By Christopher Gunty | Catholic News Service
Reflecting themes he has emphasized throughout his pontificate, Pope Francis participated Feb. 24 in a webinar with university students from North and South America to discuss “building bridges” north to south.
“This is the Christian vocation, to build bridges. Christ came to be the bridge between God the Father and us. If a Christian does not build bridges, it means they forgot their own baptism, because to build bridges is part of our vocation,” the pope said in his opening remarks for the session.
In the encounter, the pope dialogued with 16 university students in four groups of four, who made presentations on migration, the environment and nonviolence. Pope Francis responded to each group, and could be seen on the video taking copious notes as the students spoke.
Sponsored by Loyola University Chicago and the Pontifical Commission for Latin America, the session was interpreted and captioned in English, Spanish and Portuguese. The pope spoke in Spanish.
Formally titled “Building Bridges North-South,” the session was organized by the Institute of Pastoral Studies, Hank Center for the Catholic Intellectual Heritage, and the Department of Theology at Jesuit-run Loyola University Chicago.
More than 130 students from 58 universities in 21 countries participated in the discussions in seven regional groups that were held over the past several weeks to prepare for the dialogue with Pope Francis.
The pope said that universities play an important role in solutions to the problems facing the world. Universities, with a range of disciplines and influence nourish the minds of students with concepts and ideas.
However, he noted, “a man or woman who just fills their mind with concepts, eventually they are cold, they are heartless, because they have this only in their mind. But university students must follow their studies … so they merge their heart and their hands.”
The pope said he likes to talk to young people, because it makes him feel younger.
The program, scheduled to last an hour, ran for almost two hours. As groups of four students and scholars including representatives from the South and the North were introduced to the pope, they presented their topics in about 90 seconds each.
Some of the students asked the pope for his support or advice on how to move forward with their concept, including a request that he make such a dialogue with college students a new tradition for popes. He responded to them by name, referring to points they had made.
In his response to the first group, he noted that the students had several times used the word roots in their discussion about migration issues.
“Everyone takes their energy from the roots,” Pope Francis said, noting that his own family had immigrated to Argentina from Italy when his father was in his 20s. He noted that those who did not learn the language of their new country did not do well.
“They have to learn the language without losing their roots,” he said, adding, “We cannot integrate the migrant by making them forget about their roots.”
In his opening remarks, he said, “Migrants must be received, accompanied, promoted, integrated.” Referring to many nations, he said, “We are countries built by immigrants. My land, Argentina is a cocktail of migrants.”
Another group talked to the pope about poverty and food insecurity, which often forces people to leave their homes, their land and their cultural roots. The students proposed a program to help people remain in place, creating “centers of permanence” which would act as research hubs for technologies and initiatives for sustainable development.
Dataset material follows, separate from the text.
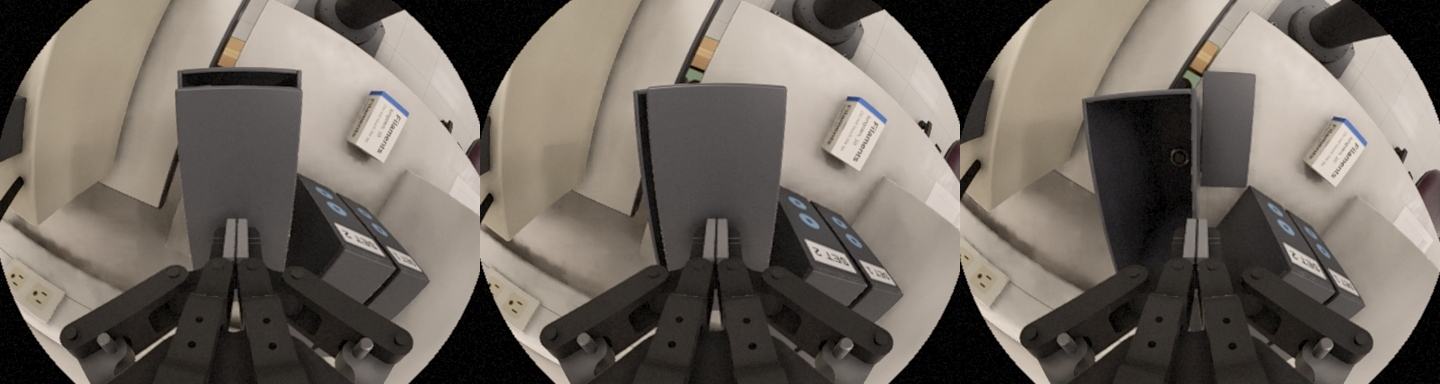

Another student noted that based on an analysis, no U.S. diocese has committed to carbon neutrality and that bishops and priests don’t discuss climate change regularly.
Another student urged more centers to train people on nonviolent direct action to address the climate crisis.
The pope responded to these concerns by saying, “You propose a harmony with nature. Violence always destroys nature, never builds it up. Nonviolence is based on dialogue and respect. … We must act in such a way that people don’t have a desire to migrate.
“They should be able to remain in a good life in harmony with nature. When there is violence, there is no life,” he said.
He recalled a Spanish proverb: “God forgives always, we forgive sometimes, nature never forgives.”
The pope added, “If we destroy nature, then we create a chain of violence.”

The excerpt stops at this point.